Oliwy do ognia dolał podkład dźwiękowy – kultowy cytat z serialu "Plotkara": "Powiedz Jezusowi, że s*ka wróciła". Ta wybuchowa mieszanka obrazu i dźwięku sprawiła, że internet zawrzał. Chociaż TikTok Luna szybko zniknął z jej oficjalnego profilu, w sieci nic nie ginie. Nagranie zaczęło żyć własnym życiem na innych platformach, wywołując lawinę krytyki i oskarżenia o obrazę uczuć religijnych.
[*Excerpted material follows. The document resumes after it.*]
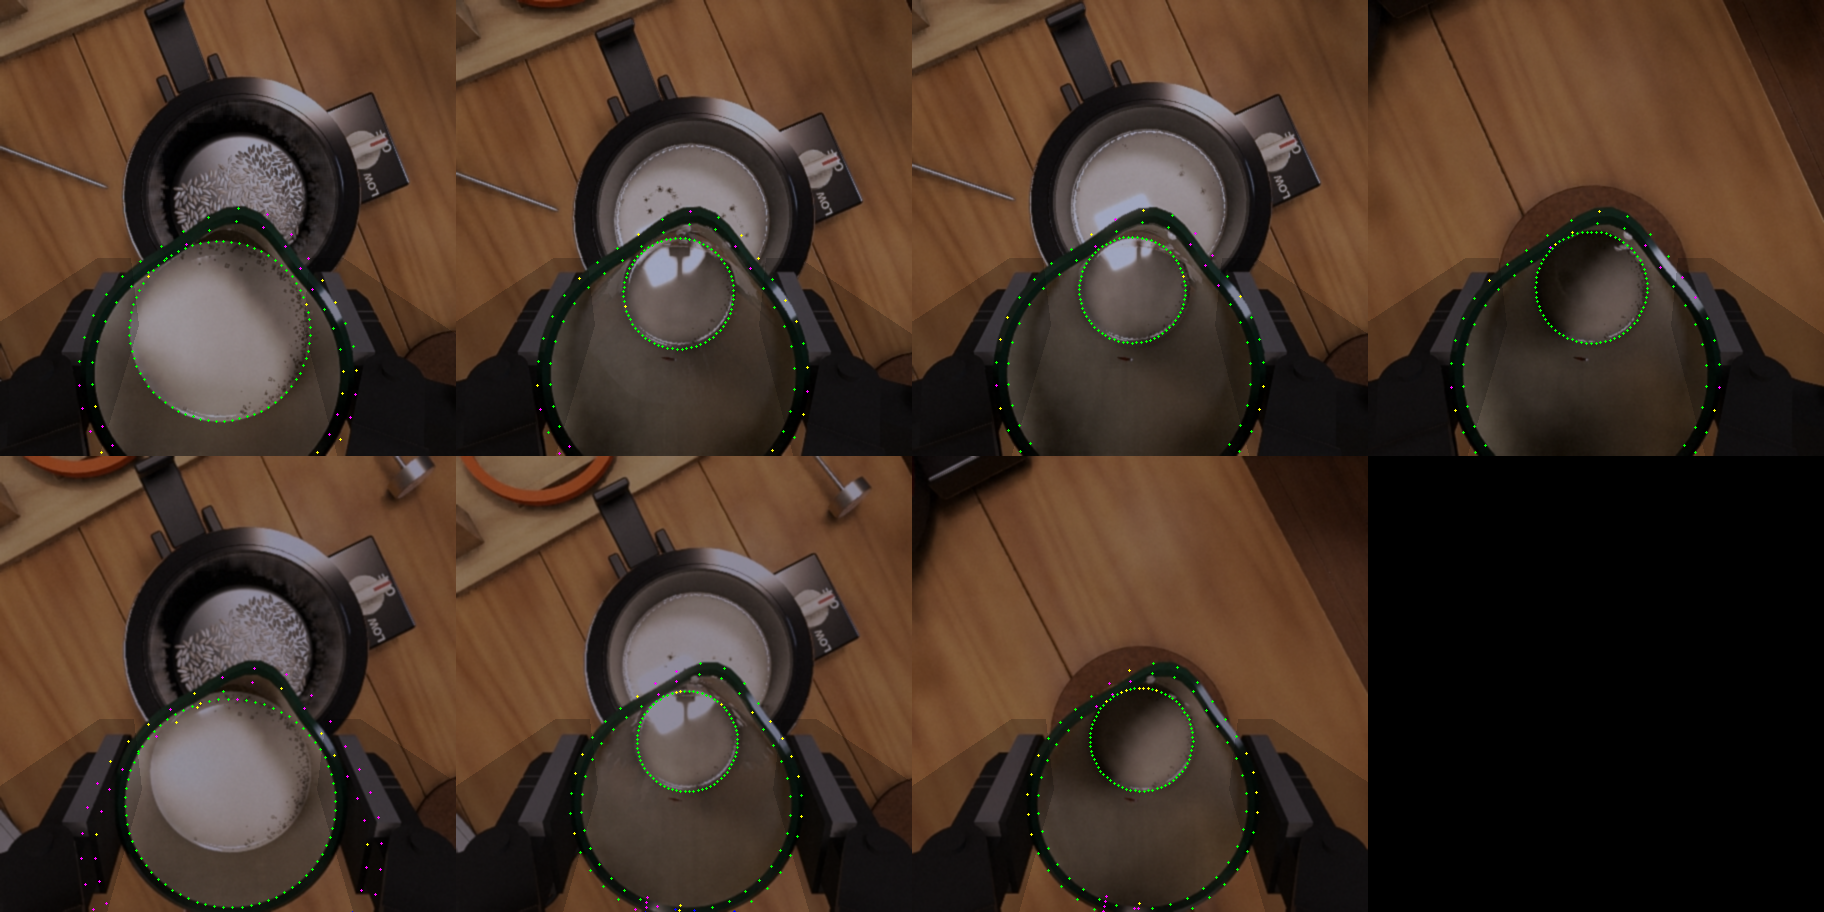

Archidiecezja przerywa milczenie. Jest oficjalne oświadczenie
Na oficjalną reakcję Kościoła nie trzeba było długo czekać. Po kilku dniach medialnej burzy, Archidiecezja Warszawska wydała oświadczenie, w którym nie pozostawiła na artystce suchej nitki. W komunikacie ostro potępiono zachowanie wokalistki, nazywając je bluźnierczym i naruszającym świętość miejsca.
Władze kościelne nie przebierały w słowach, podkreślając, że treść nagrania jest absolutnie niedopuszczalna.
W oczywisty sposób sprzeczne z charakterem miejsca świętego, budzące skojarzenia bluźniercze oraz naruszające szacunek należny przestrzeni sakralnej, w tym ołtarzowi
Kuria określiła całe zdarzenie mianem "bulwersującego incydentu" i w imieniu władz kościelnych przeprosiła wszystkich wiernych "za zgorszenie wywołane tym bulwersującym incydentem".
"Żenada i profanacja". Internet nie zostawił na Lunie suchej nitki
Skandal Luna wywołał lawinę komentarzy w mediach społecznościowych. Internauci nie kryli swojego zażenowania i oburzenia, a pod adresem artystki padło wiele gorzkich słów. Wielu zarzucało jej tanią prowokację i brak szacunku w pogoni za rozgłosem.
W sieci zawrzało, a komentujący nie przebierali w słowach, jednoznacznie oceniając zachowanie wokalistki.
Skandaliczne zachowanie! To obraza uczuć religijnych
Dla kilku sekund fejmu zrobią wszystko. Dno i żenada.
To nie jest sztuka, to jest tania prowokacja i profanacja. Brak szacunku do czegokolwiek.